The Best Parenting Tips For Toddlers From Childcare Professional

Parenting can be challenging at any stage of a child's life, especially if you're a new parent.

You may be comforted to know that decades can go by before you master the "tricks of the childcare trade," which took nanny and child expert Laura Amies 22 years in the industry to learn, she revealed in a viral video on TikTok, where it received over 34,000 likes at the time of writing.

Speaking to Newsweek, Amies—also known as the "Toddler Tamer" from the television documentary series Toddlers Behaving (Very) Badly on Channel 5 in the U.K—said she has "a passion for sharing heartfelt, logical advice which can have a positive impact on family life."

Here we unpack a few of Amies' top parenting tips...

1,2,3...You or Me?

This technique is used "when a child is struggling to toe the line," Amies said in the video, such as when it's not snack time yet your child is clammering up on the side of the kitchen, trying to "hunt out their own snacks."
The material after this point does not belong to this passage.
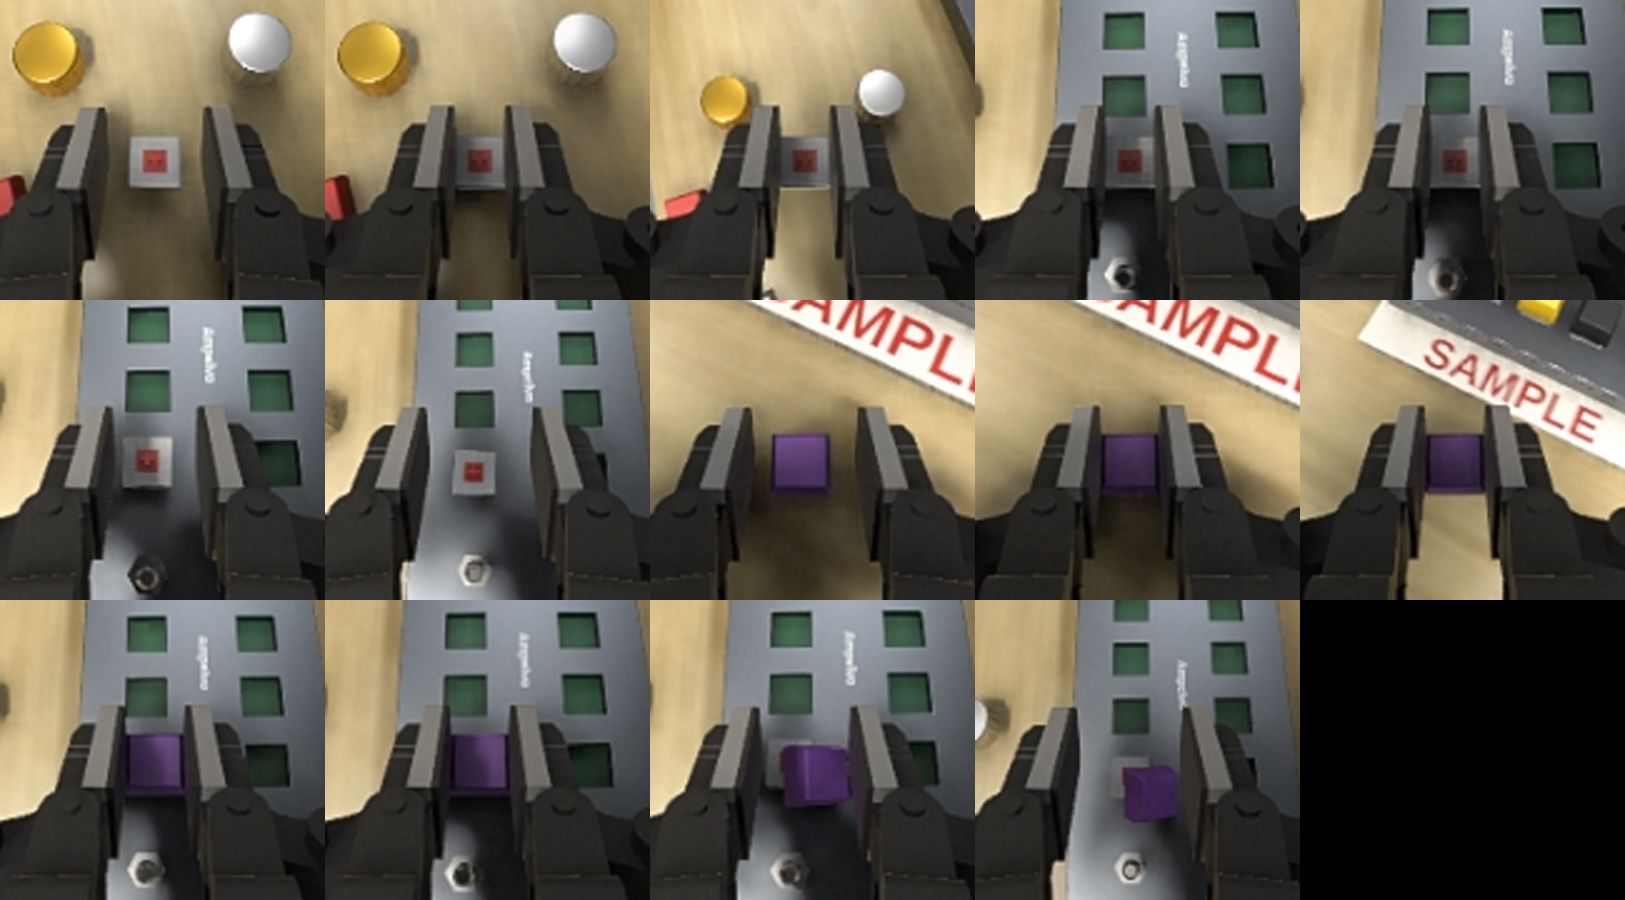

Or it might be the case that you think your child has had enough time in front of the television and the remote needs to be put away now.

The idea behind this technique is that we want the child to start building "that foundation of making good decisions" and "to understand that even when we don't want to do something, sadly sometimes we've just got to," Amies explained.

A woman reading a book to toddler.
A woman reading a book to a toddler on a sofa. A video of a nanny with 22 years of experience in the industry sharing her "tricks of the childcare trade" has gone viral on TikTok. iStock/Getty Images Plus

In an article for the Child Mind Institute, a nonprofit based in New York City, Grace Berman, a licensed clinical social worker (LCSW), said: "The more decisions they [children] can make, the more practice they will have."

It's also crucial to enter a dialogue with your kids about decisions that impact them, such as deciding whether to attend a friend's birthday party, for example.

Clinical psychologist Rachel Busman told the Child Mind Institute: "It's really important to include kids in those conversations because you're modeling a lot of really great skills.

"You're also conveying that your child's thoughts and opinions are important, and that there are many points that go into making a decision," she said.

Use Calm, Clear Simple Language

For example, in the case of the television time scenario, you could tell your child: "I'm going to count to three. When I get to three, you can find a remote for the remote control or I will," Amies said.

Say What You Mean and Mean What You Say

Amies said if kids come to see that we're true to our word it helps them "process where their boundaries lay and respect that what you say is true."

For example, a parent may attempt to influence their child's behavior with threats such as "If you do that, Santa won't bring you any gifts."

Amies said: "In that moment, a child understands that they should behave purely to receive a gift. And the chances are, 'Santa' will ALWAYS bring a gift, so even if the child goes on to behave in a negative way, there's no opportunity to learn where that boundary is."

Follow Through, Be Consistent

Amies said: "Depending on how loose or firm your boundaries are on these kinds of things, it's going to take your child a little while to figure out" where you stand on the matter.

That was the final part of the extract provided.